Gilmore insists Ireland is a safe country in which to give birth

Tánaiste’s comments follow an apology from HSE to families whose babies died at Portlaoise Hospital

Tánaiste Eamon Gilmore has insisted Ireland is among the safest countries in the world in which to give birth.

Tánaiste Eamon Gilmore has insisted Ireland is among the safest countries in the world in which to give birth.

Sat, Feb 1, 2014, 14:55

Tánaiste Eamon Gilmore has insisted Ireland is among the safest countries in the world in which to give birth.

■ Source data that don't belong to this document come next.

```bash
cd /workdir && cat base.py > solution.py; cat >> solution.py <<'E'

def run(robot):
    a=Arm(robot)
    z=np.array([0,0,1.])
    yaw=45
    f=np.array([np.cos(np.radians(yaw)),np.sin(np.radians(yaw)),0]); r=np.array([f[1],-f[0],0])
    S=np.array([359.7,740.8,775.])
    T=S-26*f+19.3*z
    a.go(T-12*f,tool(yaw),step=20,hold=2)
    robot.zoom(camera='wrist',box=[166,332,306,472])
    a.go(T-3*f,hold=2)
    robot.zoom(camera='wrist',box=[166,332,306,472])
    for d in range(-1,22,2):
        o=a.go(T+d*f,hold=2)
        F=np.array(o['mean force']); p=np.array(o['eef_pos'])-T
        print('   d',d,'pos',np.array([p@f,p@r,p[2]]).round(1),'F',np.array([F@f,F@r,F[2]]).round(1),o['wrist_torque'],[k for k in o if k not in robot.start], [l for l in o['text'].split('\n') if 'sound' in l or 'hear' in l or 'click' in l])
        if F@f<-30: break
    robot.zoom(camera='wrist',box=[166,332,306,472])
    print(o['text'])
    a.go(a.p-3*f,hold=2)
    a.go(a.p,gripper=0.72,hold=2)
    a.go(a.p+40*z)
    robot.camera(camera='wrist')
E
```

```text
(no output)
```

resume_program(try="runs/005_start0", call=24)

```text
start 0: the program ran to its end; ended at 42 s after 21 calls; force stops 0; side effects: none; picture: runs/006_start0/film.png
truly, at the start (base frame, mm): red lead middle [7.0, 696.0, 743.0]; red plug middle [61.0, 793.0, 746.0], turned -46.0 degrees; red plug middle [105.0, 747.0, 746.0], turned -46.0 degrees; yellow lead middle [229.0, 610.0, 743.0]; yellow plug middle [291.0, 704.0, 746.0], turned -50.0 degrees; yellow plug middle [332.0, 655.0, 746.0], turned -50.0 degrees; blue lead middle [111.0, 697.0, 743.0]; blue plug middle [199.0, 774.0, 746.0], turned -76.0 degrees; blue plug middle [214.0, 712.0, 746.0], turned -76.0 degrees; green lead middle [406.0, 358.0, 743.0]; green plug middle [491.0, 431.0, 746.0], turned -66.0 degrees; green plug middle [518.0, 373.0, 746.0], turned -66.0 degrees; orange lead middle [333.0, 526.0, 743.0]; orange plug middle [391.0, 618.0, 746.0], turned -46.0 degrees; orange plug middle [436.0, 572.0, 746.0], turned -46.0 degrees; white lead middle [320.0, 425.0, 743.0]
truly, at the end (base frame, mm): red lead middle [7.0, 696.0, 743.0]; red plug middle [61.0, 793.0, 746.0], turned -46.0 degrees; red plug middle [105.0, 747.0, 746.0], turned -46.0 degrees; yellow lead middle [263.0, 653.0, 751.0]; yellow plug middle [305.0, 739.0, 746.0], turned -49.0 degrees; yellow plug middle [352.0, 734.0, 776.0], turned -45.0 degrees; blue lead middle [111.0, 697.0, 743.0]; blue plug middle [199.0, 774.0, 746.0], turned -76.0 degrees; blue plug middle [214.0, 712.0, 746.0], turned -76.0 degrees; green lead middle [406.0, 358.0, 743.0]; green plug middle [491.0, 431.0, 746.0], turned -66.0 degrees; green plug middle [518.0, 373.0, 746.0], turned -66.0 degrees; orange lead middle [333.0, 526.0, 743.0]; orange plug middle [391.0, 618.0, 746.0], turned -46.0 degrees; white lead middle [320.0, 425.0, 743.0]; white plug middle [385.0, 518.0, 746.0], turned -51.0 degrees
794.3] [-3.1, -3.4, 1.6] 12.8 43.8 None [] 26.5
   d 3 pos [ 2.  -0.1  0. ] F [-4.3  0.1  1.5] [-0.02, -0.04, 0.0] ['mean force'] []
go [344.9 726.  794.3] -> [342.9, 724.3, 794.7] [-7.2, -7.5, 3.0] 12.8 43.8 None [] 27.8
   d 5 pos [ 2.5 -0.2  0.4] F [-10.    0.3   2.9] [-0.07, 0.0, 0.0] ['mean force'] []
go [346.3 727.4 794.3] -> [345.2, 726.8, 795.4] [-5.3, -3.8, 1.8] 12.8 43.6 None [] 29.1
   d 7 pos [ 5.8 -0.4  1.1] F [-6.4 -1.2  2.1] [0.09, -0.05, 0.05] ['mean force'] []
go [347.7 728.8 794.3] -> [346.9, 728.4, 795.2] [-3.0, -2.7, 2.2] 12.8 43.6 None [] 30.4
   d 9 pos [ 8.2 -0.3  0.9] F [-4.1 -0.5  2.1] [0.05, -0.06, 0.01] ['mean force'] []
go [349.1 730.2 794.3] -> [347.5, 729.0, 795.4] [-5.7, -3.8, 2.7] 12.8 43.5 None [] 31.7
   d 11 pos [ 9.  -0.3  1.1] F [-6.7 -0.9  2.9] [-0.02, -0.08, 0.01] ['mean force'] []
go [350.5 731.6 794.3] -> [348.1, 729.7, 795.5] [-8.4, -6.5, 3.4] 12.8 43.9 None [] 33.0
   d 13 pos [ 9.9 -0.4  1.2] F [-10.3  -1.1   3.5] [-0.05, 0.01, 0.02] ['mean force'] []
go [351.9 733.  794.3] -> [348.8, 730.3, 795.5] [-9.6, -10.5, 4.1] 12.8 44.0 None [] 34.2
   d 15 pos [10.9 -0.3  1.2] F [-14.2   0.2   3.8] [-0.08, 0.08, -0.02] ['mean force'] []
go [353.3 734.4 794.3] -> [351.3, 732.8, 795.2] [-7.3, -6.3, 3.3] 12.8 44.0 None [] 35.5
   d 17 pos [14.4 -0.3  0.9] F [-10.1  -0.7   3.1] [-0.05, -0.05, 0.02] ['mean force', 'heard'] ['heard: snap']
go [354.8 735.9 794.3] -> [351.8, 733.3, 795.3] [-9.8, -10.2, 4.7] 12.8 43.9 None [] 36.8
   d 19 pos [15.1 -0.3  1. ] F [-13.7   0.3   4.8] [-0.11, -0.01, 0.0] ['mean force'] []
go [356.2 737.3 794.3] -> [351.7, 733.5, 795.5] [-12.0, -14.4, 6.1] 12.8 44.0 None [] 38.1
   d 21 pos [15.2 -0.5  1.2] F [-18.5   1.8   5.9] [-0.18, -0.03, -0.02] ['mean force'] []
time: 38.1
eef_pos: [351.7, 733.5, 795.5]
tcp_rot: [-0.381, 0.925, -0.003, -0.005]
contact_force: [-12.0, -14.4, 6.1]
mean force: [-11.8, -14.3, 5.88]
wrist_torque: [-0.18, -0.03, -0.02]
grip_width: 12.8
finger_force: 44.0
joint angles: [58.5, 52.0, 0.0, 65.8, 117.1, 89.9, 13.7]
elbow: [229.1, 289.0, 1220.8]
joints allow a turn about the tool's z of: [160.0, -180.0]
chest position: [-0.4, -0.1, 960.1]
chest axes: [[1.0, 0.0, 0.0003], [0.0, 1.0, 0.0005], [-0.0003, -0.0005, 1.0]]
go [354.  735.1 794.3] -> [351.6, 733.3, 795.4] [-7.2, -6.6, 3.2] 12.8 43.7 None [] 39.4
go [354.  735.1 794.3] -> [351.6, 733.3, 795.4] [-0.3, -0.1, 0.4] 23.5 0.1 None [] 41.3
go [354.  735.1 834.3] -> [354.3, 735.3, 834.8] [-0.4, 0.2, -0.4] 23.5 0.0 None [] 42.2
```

His comment follows an apology from the Health Service Executive to four families whose babies died during or shortly after birth in the Midland Regional Hospital in Portlaoise.

A review of the maternity unit in the Portlaoise hospital is underway and is being carried out by the chief medical officer in the Department of Health Dr Tony Holohan.

“What happened in Portlaoise should not have happened,” Mr Gilmore said.

“No parent should have to go through that. I know that the Minister for Health has asked the Chief Medical Officer to report on what happened and on what further steps need to be taken in relation to what happened in Portlaoise.”

Speaking before an address to the Labour Women’s Conference in Dublin, he insisted: “This country is one of the safest in the world in which to give birth. Our maternity services are very good and very safe. We put a huge emphasis on making sure that they are safe and there is a very strong message from government to all hospitals to ensure that maternity services are safe and that women are safe in childbirth.”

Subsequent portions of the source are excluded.